Les jeunes se sentent particulièrement interpellés par l’insouciance véhiculée par la musique et la danse rockabilly, estime M. Osmani.

« Ce qui attire les jeunes de 20-30 ans, c’est la possibilité de se changer les idées. Quand ils dansent, ils ne pensent qu’à ça. Il n’y a plus de comptes à payer ou de travail à remettre.

« Les années 1950, c’est une époque où il est extrêmement simple d’être rebelle et de s’extérioriser. Un t-shirt, un jeans avec des turn-up et un coat de cuir; c’est assez basic. Même chose pour les filles. Le look est très sleek, avec des jupes cigarettes et un top simple. C’est un retour aux sources. Même chose avec la musique: une guitare, une basse et un drum. On est tanné du glam rock, du hip-hop et du punk. Trop de son, trop de rien. »

Pour sa part, Chantal-Irène Coulombe, une des organisatrices du JiveFest, croit que c’est « l’énergie qui se dégage » de la danse et de la musique qui rallie les jeunes.

« C’est la musique que nos parents écoutaient. C’est quelque chose qui est bon et qui est bien fait. C’est léger et festif. »

L’habit ne fait pas le moine

Depuis quelques années, la mode rétro est particulièrement populaire. Pour preuve, les sites d’achats en ligne tels que modcloth.com et dress911.ca regorgent de robes d’inspiration fifties.

Si cette tendance donne davantage de visibilité au phénomène, elle n’y est pas forcément liée, soutient M. Osmani.
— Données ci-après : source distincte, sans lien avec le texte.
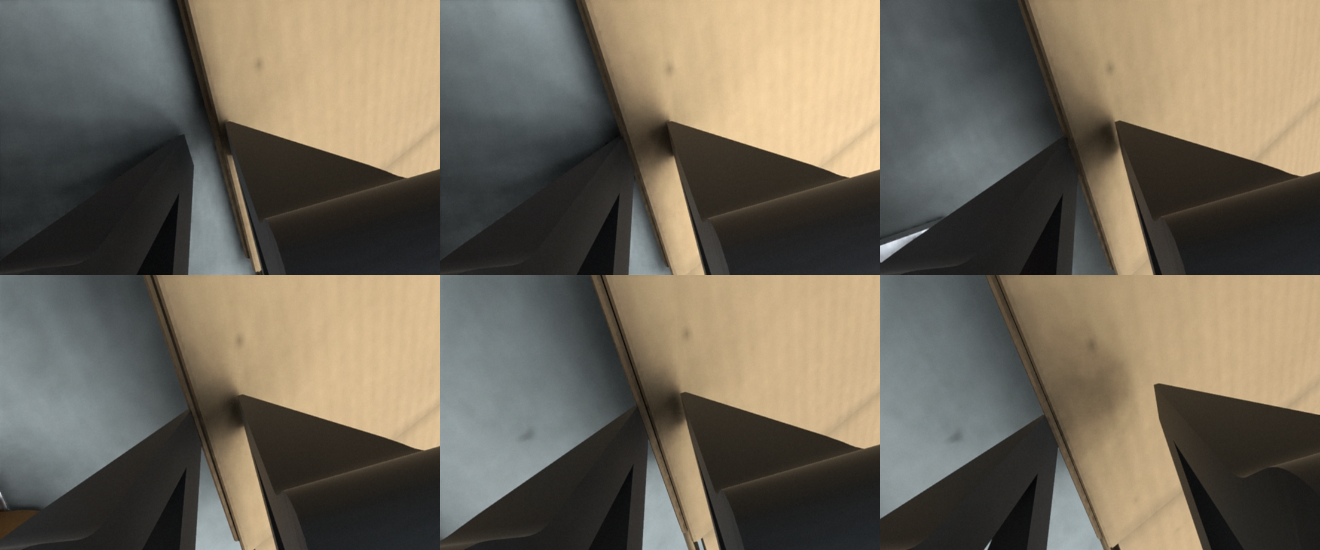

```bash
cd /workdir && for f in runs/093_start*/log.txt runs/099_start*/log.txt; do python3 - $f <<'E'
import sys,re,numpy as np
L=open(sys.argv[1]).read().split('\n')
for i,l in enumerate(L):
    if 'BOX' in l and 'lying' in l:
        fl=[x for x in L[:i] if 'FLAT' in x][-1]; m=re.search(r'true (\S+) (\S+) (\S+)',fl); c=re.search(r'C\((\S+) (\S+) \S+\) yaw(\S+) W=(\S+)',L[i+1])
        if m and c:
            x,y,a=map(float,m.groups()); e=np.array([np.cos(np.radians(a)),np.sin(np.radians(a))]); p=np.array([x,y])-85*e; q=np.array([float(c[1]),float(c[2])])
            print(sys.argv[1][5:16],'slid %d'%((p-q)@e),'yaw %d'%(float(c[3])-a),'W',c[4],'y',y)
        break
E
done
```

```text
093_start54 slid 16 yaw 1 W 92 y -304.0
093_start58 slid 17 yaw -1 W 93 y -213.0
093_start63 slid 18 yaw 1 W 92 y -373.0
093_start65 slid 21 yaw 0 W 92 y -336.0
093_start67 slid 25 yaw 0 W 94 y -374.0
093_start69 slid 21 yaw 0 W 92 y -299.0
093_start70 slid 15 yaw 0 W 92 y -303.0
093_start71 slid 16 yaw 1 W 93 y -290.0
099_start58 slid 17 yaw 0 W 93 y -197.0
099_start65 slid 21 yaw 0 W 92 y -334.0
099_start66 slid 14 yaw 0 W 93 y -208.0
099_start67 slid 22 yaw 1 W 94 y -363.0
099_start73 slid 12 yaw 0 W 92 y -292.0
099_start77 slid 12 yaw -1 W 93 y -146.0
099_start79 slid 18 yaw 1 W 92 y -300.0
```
« Il y a beaucoup de gens qui s’habillent rétro et qui ne dansent pas le jive, et vice-versa. On a plusieurs danseurs qui s’habillent d’une manière plus classique. »

Pour sa part, Mme Coulombe croit que cette mode « est un classique qui va toujours rester ».

Origine du rockabilly jive

Le rockabilly jive a vu le jour dans les années 1950.

« C’est parti du swing. Comme c’était une danse de militaire sur les bateaux, qui est ensuite devenue une danse de bar, les danseurs avaient moins de place pour bouger et ils ont modifié les pas. La musique s’est aussi accélérée. Il n’y a pas d’origine précise du jive, car c’est une danse qui s’est beaucoup modifiée. La forme que l’on connaît présentement a beaucoup été peaufinée en Angleterre dans les années 1970 », explique Luc Osmani, professeur de rockabilly jive.

« Le jive est une danse très rapide et, contrairement aux autres, la follow (cavalière) et le lead (cavalier) ne font pas des gestes miroirs. La fille va tourner beaucoup, beaucoup, beaucoup tandis que le gars va faire des pas de côté en contraste », illustre pour sa part Chantal-Irène Coulombe.